The Basque Country exists in the margins of most visitors’ Spanish itineraries, which is precisely why it deserves to be the center of yours. While Barcelona and Madrid command the guidebook attention, northern Spain’s autonomous region has quietly become one of Europe’s most compelling destinations.

The Lay of the Land

The Basque Country occupies the Atlantic coast of northern Spain, bounded by the Pyrenees to the east and France beyond. It comprises three provinces: Guipuzcoa (home to San Sebastian), Vizcaya (containing Bilbao), and Alava (the inland region of wine and agriculture).

Rocky cliffs drop to fishing villages. Verdant valleys shelter vineyards. The climate is maritime, which means regular rain, lush vegetation, and an abundance of quality ingredients.

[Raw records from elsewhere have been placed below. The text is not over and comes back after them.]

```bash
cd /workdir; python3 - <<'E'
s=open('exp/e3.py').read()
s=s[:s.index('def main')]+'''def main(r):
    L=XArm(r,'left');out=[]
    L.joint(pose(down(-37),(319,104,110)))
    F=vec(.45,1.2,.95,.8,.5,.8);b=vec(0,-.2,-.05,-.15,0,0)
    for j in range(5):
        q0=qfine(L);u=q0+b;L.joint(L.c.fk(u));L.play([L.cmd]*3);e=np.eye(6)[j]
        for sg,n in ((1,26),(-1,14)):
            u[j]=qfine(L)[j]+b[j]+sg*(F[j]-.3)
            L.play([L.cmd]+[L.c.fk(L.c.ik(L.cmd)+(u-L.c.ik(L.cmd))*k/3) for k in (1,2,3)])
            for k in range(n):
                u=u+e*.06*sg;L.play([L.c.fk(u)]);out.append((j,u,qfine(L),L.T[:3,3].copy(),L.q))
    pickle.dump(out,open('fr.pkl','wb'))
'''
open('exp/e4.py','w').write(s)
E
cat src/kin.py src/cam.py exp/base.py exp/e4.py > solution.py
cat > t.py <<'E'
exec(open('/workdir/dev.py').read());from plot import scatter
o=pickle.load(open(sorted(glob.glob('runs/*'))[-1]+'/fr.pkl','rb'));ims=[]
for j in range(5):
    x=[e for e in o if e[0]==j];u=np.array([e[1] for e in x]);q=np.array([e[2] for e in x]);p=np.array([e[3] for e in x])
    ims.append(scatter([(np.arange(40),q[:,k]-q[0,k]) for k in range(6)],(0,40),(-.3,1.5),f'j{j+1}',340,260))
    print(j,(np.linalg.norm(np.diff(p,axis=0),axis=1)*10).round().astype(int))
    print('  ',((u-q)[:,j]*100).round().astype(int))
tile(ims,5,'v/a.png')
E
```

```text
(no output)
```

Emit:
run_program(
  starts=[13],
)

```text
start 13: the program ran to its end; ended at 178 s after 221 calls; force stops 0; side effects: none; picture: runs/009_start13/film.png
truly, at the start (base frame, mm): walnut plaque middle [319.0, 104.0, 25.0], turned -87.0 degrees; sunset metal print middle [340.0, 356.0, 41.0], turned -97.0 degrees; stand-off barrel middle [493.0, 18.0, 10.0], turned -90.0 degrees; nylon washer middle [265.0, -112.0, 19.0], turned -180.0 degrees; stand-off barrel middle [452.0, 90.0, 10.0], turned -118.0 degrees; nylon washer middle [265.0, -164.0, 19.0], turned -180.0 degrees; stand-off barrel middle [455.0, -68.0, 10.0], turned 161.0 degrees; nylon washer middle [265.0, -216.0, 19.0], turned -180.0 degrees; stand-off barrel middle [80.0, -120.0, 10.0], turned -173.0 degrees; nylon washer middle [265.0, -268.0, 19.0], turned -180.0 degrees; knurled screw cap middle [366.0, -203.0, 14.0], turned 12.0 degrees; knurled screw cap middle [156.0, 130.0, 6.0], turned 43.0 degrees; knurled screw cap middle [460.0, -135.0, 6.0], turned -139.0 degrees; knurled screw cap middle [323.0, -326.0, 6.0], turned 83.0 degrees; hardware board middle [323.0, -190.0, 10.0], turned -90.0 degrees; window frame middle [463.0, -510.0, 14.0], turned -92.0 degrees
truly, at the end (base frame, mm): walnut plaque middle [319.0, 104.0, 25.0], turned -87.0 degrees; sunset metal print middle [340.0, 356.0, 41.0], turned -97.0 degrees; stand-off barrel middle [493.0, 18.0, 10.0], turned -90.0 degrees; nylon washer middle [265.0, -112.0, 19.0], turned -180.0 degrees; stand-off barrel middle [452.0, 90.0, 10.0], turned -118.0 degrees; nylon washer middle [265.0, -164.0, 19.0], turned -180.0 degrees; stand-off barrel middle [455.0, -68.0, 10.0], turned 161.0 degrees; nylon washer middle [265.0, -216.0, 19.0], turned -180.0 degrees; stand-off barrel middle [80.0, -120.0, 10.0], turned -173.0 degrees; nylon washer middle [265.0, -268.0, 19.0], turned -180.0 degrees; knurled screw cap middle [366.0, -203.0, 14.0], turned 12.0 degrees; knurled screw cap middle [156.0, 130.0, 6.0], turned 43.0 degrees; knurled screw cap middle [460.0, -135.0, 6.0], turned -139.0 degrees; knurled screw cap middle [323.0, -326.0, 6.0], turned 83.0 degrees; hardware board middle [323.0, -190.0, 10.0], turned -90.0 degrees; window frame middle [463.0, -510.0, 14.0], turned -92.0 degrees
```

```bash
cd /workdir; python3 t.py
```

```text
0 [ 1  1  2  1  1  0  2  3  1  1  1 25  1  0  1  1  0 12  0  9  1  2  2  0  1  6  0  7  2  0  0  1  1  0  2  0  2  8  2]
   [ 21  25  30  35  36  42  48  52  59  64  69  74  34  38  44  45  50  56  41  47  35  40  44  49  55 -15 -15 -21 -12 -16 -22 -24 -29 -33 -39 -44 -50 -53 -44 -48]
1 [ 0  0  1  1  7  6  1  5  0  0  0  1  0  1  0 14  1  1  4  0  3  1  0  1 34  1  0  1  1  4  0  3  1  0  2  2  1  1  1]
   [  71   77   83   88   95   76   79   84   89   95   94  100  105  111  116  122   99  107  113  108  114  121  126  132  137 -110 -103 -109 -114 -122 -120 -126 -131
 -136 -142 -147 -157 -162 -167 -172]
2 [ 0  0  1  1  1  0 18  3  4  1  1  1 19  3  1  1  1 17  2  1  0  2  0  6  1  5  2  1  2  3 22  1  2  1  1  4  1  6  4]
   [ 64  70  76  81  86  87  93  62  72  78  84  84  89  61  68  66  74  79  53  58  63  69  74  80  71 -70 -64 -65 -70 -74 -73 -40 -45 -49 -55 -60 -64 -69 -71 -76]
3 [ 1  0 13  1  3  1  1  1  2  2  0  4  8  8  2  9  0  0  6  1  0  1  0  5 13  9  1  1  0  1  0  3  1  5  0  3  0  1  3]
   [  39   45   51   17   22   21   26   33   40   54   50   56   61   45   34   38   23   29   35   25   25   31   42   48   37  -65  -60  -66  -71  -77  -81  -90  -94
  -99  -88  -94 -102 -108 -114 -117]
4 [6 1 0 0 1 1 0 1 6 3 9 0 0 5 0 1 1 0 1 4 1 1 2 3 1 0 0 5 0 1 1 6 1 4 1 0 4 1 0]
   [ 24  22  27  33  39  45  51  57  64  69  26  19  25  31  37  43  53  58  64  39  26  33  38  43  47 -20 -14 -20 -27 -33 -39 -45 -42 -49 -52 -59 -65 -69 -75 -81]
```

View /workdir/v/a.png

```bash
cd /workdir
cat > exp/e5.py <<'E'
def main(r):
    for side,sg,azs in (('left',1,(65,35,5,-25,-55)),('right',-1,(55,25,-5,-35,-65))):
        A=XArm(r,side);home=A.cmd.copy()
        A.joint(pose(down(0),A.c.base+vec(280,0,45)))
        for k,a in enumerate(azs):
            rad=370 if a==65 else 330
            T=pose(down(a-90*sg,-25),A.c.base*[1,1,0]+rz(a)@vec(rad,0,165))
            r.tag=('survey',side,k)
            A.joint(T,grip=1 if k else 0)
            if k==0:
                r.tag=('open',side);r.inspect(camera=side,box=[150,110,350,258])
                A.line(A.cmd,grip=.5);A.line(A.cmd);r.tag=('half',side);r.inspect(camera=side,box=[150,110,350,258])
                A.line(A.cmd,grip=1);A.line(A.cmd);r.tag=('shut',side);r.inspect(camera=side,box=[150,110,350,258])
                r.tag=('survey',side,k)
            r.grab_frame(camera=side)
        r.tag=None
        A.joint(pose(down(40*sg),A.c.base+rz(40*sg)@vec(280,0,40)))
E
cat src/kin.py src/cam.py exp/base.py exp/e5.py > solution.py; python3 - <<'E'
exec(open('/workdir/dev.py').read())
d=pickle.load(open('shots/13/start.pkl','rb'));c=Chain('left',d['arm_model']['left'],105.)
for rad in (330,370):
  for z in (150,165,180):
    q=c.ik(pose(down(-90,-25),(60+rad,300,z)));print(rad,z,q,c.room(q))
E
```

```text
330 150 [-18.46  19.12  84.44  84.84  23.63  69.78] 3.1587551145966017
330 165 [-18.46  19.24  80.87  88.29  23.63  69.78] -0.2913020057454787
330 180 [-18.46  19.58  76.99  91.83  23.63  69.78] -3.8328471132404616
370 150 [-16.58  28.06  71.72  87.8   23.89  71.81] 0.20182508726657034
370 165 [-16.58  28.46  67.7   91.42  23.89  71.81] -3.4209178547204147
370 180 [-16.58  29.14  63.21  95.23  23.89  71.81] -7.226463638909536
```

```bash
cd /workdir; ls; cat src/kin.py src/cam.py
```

Culturally, the Basque Country operates under different rules from the rest of Spain. Euskera, the Basque language, is spoken alongside Spanish and has no connection to Romance languages. The Basques have maintained distinct traditions, a fierce regional identity, and a reputation for independence that borders on legendary.

San Sebastian

San Sebastian is a beautiful city in the conventional sense. Belle epoque architecture lines avenues that slope toward La Concha beach, a crescent of sand framed by hills that rise like protective arms around the bay. The old town occupies narrow streets where buildings lean toward each other and the smell of cooking escapes every doorway. But San Sebastian’s real character exists in its restaurants and bars.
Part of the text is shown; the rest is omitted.